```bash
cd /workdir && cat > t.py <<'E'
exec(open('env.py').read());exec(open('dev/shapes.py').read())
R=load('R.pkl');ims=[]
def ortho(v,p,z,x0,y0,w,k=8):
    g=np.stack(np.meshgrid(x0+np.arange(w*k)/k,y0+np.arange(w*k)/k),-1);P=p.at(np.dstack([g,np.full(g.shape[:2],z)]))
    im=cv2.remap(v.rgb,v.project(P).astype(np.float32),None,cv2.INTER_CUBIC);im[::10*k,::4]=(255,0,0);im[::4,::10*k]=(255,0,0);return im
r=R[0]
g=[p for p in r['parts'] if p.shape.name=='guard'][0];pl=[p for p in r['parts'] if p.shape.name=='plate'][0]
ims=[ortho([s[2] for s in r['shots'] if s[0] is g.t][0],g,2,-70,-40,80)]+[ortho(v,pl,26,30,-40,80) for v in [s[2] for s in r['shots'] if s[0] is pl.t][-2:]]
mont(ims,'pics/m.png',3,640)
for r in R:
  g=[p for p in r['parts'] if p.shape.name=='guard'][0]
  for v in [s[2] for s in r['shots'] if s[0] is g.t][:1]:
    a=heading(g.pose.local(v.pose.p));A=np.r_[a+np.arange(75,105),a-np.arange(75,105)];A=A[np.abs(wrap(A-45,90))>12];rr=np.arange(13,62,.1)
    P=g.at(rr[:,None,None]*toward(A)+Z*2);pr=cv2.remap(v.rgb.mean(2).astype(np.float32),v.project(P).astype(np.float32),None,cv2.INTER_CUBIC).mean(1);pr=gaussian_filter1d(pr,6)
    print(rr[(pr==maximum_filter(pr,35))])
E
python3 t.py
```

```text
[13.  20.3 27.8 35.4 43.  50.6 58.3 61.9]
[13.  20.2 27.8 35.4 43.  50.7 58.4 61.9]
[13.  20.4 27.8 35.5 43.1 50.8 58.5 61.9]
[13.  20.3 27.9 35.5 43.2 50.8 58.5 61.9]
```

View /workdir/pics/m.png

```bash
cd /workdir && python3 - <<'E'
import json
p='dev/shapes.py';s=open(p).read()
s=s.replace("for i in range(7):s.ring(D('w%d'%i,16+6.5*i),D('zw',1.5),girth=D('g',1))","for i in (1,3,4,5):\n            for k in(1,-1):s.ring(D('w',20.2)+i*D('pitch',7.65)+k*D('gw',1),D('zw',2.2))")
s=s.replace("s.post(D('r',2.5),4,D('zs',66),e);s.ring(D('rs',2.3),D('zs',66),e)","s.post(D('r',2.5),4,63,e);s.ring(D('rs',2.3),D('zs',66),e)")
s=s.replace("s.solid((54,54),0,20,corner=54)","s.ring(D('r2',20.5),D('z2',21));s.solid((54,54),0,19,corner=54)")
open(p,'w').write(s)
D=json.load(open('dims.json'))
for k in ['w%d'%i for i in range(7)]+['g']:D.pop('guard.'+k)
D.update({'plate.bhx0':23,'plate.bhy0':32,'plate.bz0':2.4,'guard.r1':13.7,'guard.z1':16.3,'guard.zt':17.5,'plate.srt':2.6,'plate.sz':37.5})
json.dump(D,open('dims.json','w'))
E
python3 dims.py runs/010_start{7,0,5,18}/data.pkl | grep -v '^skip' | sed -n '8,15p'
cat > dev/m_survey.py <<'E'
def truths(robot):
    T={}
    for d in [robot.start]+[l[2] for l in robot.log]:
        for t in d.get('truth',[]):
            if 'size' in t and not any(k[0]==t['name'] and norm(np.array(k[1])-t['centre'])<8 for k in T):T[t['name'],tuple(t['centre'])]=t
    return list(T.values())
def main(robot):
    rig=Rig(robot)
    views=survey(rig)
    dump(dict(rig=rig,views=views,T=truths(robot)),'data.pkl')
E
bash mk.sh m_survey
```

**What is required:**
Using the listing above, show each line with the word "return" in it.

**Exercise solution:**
    im=cv2.remap(v.rgb,v.project(P).astype(np.float32),None,cv2.INTER_CUBIC);im[::10*k,::4]=(255,0,0);im[::4,::10*k]=(255,0,0);return im
    return list(T.values())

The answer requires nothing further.